Morgrim breathed deep as he took a long swig of the liquor.
‘Been too long since we did this.’
‘Aye Morg, it has. I am sorry too. My father…’ Snorri bit his lip to keep back his anger. ‘He treats me like… like…’
Morgrim smiled reassuringly.
‘Like his son, Snorri. And that means he judges you harshest of all dawi.’
‘Why won’t he let me show him what I am capable of? I am of the Thunderhorn clan, of Lunngrin blood. I am Whitebeard’s namesake, by Grungni, and yet he favours elgi over his own kin.’
Morgrim shook his head. ‘No, cousin. He does what he must to hold on to the peace he’s fought so hard to create.’
‘And what if I want war?’ Snorri’s eyes were crystal clear as he said it. ‘What if what Drogor says is right and the elgi cannot be trusted? Is it not better to strike first?’
‘When have you ever known a dawi to strike first, cousin? Besides, Drogor seems full of bile. Be wary that you do not heed him too much.’
‘He is your friend.’
‘Not one I recognise.’
‘What is it you can see that he and I cannot? You have befriended this Imladrik-’ Snorri tried but failed to keep the sneer from his face, ‘-and of all the elgi, he at least seems honourable, but the rest… this elgi woman and the other, this Salendor…’
‘Imladrik is the ambassador of the elgi king, the one who resides across the sea. If anyone speaks for their race, would it not be him? Why do you see the others as enemies? They are acting no different to you, cousin. Your belligerence and mistrust is a mirror which they reflect back.’
Snorri smirked. ‘Have you been talking with Morek, cousin? You sound as cryptic as the runesmith and his master.’ Finishing the drakzharr, he wiped his mouth and poured another. ‘A drakk slayer, one destined to be king. That is what Ranuld Silverthumb prophesied.’
‘I remember,’ said Morgrim.
‘Only elgi ride drakk and they are supposedly our allies. How then must I go about killing one if that will always be true?’
‘Nothing with prophecy is ever clear. Even Ranuld Silverthumb doesn’t know its meaning and he is runelord of Karaz-a-Karak. Do you think you can decipher it so easily?’
‘Times are changing,’ said Snorri, looking off into the high peaks where dark clouds had started to gather, wreathing the pinnacles of the mountains like smoke. ‘I can feel it, Morg.’
There was a danger of the conversation souring again, so Morgrim sat down, clapping his cousin on the shoulder to dispel any growing tension. ‘These are hard times for everyone,’ he said, ‘but I am still hopeful that a peaceful outcome to the troubles can be reached.’
Snorri paused in his supping, eyes darkening.
‘It may already be too late for that.’
Incredulity deepened the lines in Morgrim’s face. ‘The High King is still in council, so how can that be so when no decision has been made?’
Snorri met his cousin’s questioning gaze.
‘Varnuf and Thagdor have already mustered armies. They wait in the hills and valleys not far from Karaz-a-Karak. Luftvarr too has over two thousand dawi warriors awaiting their king’s return. And I reckon there will be others too.’

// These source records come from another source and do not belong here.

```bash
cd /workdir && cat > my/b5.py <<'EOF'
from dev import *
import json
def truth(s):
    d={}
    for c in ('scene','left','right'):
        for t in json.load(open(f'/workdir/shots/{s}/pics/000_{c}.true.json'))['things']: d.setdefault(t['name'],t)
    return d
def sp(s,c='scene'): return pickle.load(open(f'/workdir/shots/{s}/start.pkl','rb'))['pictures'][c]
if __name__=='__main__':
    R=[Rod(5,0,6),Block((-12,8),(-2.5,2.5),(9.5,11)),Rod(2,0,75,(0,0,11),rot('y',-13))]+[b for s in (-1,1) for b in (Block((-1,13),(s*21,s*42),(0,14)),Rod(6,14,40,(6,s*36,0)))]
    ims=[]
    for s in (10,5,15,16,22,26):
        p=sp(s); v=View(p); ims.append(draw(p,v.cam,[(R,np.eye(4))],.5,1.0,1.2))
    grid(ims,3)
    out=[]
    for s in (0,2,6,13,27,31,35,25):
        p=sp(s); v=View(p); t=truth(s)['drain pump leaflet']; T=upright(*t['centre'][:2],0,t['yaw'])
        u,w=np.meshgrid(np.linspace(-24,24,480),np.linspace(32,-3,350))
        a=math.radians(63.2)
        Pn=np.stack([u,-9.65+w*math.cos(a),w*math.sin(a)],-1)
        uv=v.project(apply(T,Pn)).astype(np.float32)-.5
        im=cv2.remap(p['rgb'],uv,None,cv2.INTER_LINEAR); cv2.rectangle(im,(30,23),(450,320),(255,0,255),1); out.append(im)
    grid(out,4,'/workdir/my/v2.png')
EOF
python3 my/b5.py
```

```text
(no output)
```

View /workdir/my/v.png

‘And what do you plan on doing, cousin?’ Morgrim had set down his tankard, the ale more bitter than it was previously.
‘Several clans see as I do. Regardless of the council’s decision, I am marching on the elgi. We attack now or regret our temperance at length.’
Morgrim was on his feet. In his haste he kicked over his tankard, spilling the precious brewmaster’s ale. He barely spared it a glance.
‘Varnuf is a rival of your father’s, so too Thagdor of Zhufbar. Luftvarr is just a savage. How can you be thinking about throwing your lot in with them, possibly against the High King’s wishes? It is beyond reckless, cousin.’
Snorri stood up too. ‘It is reckless to do nothing, cousin. The elgi have enjoyed our understanding and flouted our hospitality for too long. We must show them who the true lords of the Old World are. My father will declare war. What other choice does he have?’
‘And if he doesn’t?’
Snorri’s eyes were hard as granite. A harsh wind tossed the curls of his beard, making him appear even more belligerent.